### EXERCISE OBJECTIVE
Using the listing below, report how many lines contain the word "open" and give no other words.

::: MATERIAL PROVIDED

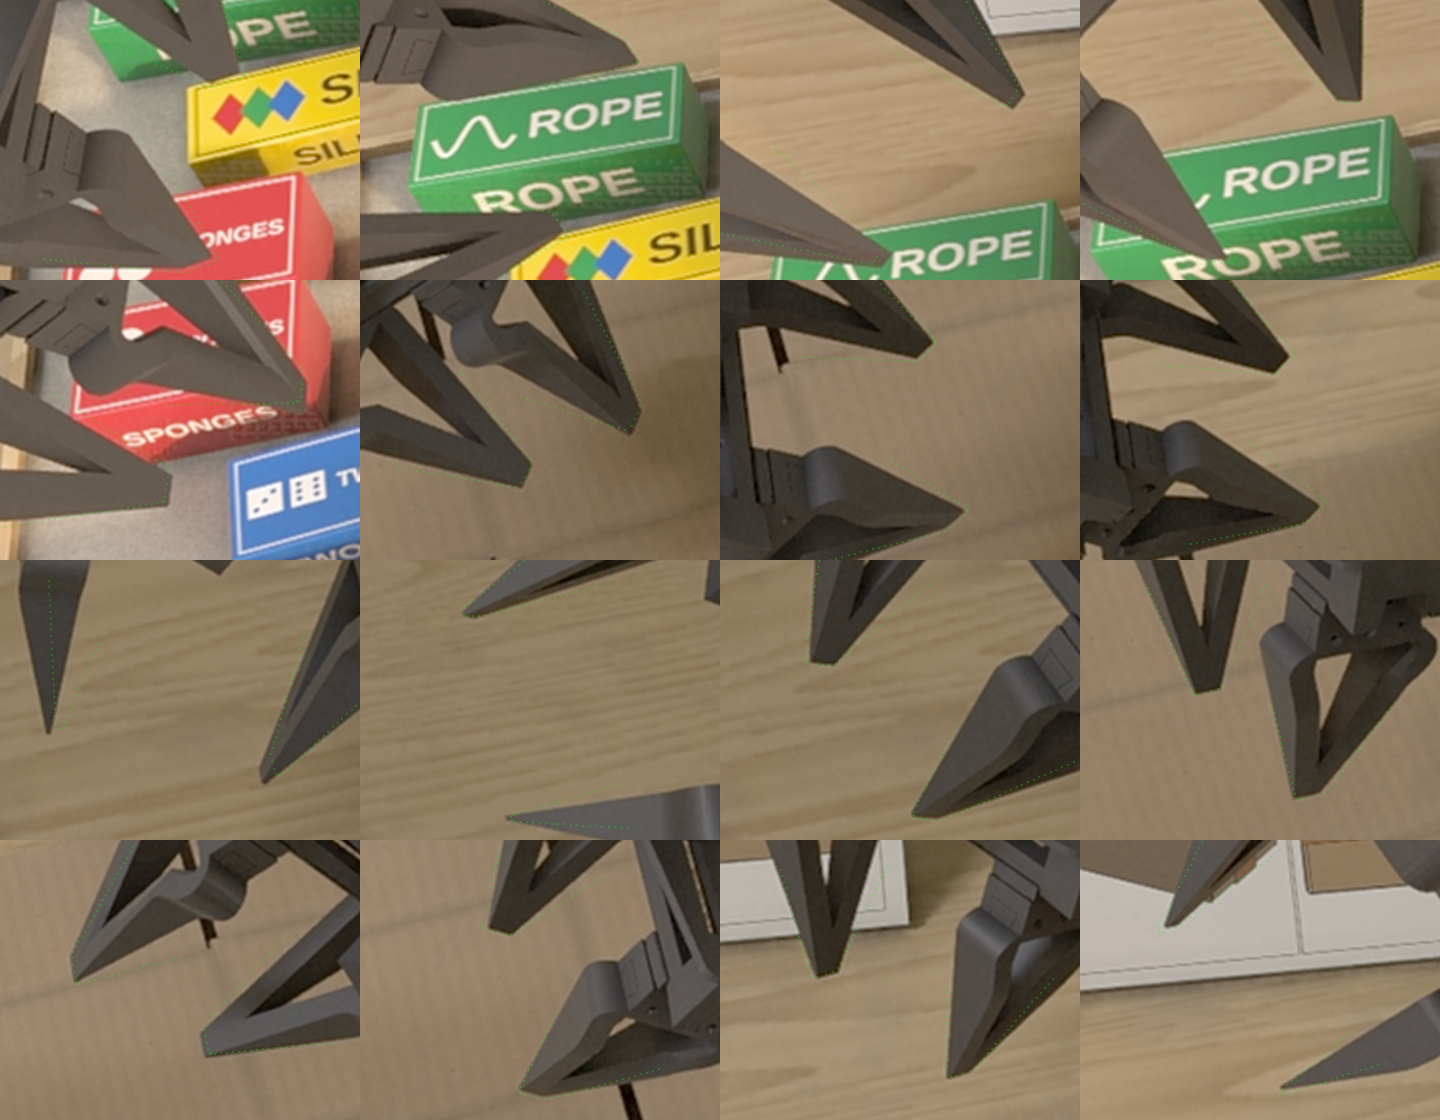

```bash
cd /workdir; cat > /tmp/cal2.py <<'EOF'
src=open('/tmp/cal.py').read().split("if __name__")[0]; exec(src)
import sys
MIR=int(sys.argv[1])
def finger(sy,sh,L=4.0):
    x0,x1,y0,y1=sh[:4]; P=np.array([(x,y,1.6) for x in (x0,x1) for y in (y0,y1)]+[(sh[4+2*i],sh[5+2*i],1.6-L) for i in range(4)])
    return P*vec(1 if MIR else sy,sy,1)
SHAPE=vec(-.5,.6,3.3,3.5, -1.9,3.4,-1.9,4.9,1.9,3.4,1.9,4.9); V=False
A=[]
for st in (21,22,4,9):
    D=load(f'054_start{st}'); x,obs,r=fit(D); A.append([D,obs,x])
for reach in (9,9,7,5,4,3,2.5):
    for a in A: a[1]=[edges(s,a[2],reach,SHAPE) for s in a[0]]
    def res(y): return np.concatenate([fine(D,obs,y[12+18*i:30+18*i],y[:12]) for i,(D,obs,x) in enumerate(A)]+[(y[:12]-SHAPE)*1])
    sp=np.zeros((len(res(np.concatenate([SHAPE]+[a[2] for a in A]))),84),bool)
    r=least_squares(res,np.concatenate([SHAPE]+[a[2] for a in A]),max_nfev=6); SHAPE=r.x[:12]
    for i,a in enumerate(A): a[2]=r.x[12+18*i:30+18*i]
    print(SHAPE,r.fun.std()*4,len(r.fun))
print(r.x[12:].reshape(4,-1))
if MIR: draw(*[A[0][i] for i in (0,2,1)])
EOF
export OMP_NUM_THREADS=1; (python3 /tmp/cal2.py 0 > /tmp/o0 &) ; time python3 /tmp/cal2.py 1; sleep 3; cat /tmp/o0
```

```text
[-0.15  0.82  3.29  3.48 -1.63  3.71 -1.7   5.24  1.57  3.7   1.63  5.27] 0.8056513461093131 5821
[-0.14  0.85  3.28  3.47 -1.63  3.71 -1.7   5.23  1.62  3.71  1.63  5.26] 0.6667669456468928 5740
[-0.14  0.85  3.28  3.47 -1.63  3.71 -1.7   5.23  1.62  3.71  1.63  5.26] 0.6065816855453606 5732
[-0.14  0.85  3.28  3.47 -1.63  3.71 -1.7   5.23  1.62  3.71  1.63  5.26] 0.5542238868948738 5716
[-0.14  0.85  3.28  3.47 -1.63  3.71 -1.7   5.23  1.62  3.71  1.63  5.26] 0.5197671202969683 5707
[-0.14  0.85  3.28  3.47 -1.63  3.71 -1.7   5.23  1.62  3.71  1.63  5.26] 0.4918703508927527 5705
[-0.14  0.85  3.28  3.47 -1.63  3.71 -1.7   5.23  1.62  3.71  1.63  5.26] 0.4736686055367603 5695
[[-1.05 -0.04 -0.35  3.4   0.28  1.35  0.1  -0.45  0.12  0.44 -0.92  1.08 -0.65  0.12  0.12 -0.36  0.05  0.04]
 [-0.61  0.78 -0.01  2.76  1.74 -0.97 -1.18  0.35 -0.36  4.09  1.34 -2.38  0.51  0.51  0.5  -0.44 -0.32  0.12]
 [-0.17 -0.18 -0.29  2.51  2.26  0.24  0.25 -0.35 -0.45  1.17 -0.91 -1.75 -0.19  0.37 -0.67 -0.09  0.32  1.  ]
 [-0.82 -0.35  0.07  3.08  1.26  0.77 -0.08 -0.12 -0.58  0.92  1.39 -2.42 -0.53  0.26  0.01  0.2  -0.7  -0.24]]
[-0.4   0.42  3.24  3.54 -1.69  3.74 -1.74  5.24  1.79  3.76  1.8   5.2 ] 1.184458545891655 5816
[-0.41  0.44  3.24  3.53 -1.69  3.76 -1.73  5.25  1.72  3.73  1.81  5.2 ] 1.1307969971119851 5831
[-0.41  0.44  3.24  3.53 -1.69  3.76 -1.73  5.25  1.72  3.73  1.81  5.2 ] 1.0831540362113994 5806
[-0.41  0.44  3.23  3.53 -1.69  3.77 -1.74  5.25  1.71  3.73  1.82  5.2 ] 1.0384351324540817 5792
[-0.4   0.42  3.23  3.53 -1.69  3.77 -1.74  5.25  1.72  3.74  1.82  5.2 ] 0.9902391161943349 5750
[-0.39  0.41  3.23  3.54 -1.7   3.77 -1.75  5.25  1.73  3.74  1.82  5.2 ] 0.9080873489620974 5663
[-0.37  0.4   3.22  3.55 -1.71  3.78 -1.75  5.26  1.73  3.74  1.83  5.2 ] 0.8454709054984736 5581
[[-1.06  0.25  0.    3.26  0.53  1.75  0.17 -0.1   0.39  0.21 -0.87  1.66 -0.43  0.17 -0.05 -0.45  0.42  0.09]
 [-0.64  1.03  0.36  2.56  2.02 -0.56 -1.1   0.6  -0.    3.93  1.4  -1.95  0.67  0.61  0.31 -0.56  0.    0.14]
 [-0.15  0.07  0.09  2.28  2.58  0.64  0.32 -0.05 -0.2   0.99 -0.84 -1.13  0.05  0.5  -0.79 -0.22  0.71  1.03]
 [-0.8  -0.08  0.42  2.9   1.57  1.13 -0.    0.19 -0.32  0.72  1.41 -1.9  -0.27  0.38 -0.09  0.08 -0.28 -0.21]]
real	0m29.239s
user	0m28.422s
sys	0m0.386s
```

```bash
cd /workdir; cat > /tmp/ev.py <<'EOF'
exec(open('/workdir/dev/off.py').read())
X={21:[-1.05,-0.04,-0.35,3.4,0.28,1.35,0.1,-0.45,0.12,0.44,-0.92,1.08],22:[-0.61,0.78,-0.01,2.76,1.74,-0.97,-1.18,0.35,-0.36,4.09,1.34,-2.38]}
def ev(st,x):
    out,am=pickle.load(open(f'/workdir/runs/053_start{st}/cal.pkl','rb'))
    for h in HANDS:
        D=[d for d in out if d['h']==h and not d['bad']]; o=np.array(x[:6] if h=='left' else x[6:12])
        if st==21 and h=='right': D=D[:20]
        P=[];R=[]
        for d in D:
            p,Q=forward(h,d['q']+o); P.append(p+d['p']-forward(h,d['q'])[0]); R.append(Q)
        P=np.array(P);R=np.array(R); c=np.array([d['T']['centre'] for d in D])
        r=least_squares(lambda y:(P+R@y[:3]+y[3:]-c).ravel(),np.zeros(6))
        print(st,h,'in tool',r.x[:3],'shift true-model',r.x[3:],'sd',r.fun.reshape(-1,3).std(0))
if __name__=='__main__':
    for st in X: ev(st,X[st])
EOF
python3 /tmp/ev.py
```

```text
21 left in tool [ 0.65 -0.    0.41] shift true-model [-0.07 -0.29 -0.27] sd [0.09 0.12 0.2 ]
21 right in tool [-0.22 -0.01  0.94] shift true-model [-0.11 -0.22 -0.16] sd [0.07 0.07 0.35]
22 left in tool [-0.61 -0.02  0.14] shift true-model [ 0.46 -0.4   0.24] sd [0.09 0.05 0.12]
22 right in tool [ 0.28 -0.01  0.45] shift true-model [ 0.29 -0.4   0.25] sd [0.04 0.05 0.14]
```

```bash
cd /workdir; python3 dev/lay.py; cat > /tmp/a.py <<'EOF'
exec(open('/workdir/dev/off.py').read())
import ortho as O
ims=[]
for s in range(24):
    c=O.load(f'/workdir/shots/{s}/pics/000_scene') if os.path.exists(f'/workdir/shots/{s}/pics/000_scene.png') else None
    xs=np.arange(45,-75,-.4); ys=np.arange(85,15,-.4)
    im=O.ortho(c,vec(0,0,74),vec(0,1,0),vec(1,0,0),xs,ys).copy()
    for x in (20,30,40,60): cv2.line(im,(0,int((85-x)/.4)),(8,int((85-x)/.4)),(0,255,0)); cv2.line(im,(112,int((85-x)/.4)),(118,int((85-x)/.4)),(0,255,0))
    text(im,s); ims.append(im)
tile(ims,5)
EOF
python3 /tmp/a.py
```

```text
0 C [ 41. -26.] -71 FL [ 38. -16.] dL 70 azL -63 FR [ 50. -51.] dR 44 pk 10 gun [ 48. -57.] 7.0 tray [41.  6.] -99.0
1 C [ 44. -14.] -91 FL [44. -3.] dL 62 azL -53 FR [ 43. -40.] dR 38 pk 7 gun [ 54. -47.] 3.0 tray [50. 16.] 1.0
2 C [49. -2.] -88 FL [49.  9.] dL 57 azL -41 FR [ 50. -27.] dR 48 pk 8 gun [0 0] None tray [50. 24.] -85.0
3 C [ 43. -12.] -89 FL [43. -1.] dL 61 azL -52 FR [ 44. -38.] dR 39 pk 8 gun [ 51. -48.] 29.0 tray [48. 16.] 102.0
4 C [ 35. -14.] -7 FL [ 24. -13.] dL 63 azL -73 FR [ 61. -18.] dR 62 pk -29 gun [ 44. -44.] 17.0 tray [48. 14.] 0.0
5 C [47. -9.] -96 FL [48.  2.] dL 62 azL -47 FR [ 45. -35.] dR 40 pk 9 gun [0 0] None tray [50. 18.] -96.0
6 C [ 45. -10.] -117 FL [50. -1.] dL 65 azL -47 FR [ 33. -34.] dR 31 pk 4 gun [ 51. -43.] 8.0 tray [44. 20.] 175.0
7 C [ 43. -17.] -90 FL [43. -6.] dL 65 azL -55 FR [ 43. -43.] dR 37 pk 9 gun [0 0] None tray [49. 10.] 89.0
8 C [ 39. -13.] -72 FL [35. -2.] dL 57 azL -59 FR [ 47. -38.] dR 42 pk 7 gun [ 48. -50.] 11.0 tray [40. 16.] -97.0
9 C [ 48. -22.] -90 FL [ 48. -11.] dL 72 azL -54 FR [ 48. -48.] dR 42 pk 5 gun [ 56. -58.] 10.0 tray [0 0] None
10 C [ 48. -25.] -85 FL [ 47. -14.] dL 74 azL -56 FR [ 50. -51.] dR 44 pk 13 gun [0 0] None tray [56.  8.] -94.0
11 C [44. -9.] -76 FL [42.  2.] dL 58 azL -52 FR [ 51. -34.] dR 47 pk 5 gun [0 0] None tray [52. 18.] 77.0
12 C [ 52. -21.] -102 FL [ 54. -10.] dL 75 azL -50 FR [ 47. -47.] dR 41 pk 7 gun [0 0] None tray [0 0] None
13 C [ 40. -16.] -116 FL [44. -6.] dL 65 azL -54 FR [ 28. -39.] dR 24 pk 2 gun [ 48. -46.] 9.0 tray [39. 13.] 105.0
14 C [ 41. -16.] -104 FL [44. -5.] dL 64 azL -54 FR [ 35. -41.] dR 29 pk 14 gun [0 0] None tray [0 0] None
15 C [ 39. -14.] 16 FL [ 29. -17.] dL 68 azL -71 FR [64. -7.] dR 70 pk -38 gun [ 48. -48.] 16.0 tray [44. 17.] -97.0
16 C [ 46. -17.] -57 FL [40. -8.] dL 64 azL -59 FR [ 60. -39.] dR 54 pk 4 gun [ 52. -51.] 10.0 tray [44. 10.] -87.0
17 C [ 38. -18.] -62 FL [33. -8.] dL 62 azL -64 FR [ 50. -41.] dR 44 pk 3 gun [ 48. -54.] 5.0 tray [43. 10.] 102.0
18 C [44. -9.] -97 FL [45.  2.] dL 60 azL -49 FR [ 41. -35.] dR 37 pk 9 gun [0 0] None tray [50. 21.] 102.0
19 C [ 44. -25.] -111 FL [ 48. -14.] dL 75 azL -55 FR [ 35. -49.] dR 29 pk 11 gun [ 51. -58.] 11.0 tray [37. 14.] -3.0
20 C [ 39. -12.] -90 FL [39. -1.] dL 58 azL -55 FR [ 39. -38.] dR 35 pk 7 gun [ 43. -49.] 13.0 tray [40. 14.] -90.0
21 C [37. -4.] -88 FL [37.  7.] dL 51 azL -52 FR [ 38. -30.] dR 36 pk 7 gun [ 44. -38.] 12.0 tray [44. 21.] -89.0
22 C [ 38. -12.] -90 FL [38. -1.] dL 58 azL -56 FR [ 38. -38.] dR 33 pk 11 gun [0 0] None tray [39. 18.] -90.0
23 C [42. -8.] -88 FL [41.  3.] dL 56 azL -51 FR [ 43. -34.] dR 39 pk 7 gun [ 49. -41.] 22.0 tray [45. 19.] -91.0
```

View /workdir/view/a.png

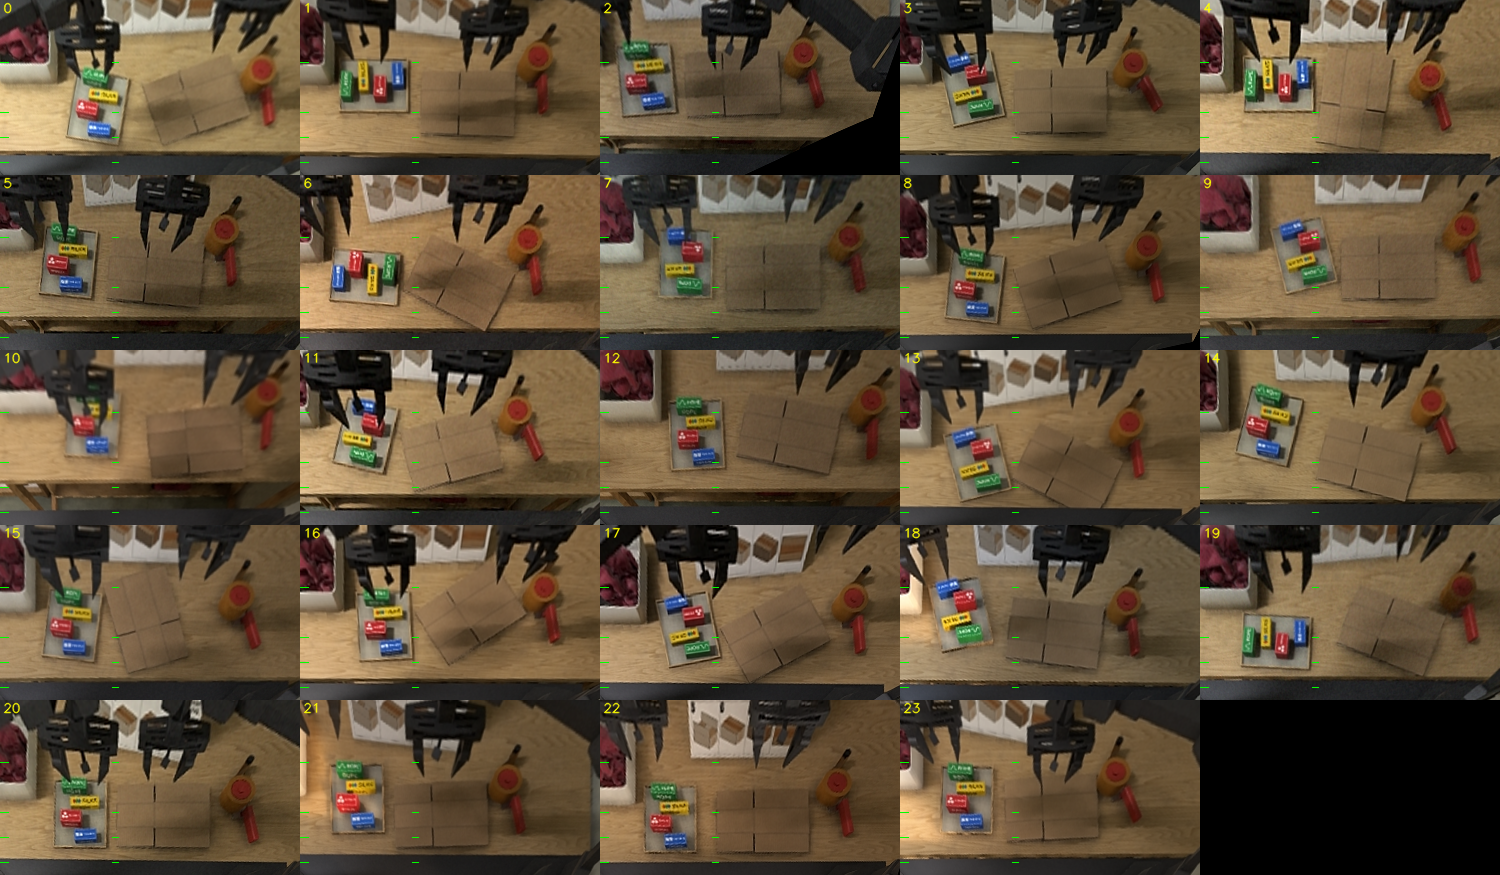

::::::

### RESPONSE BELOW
4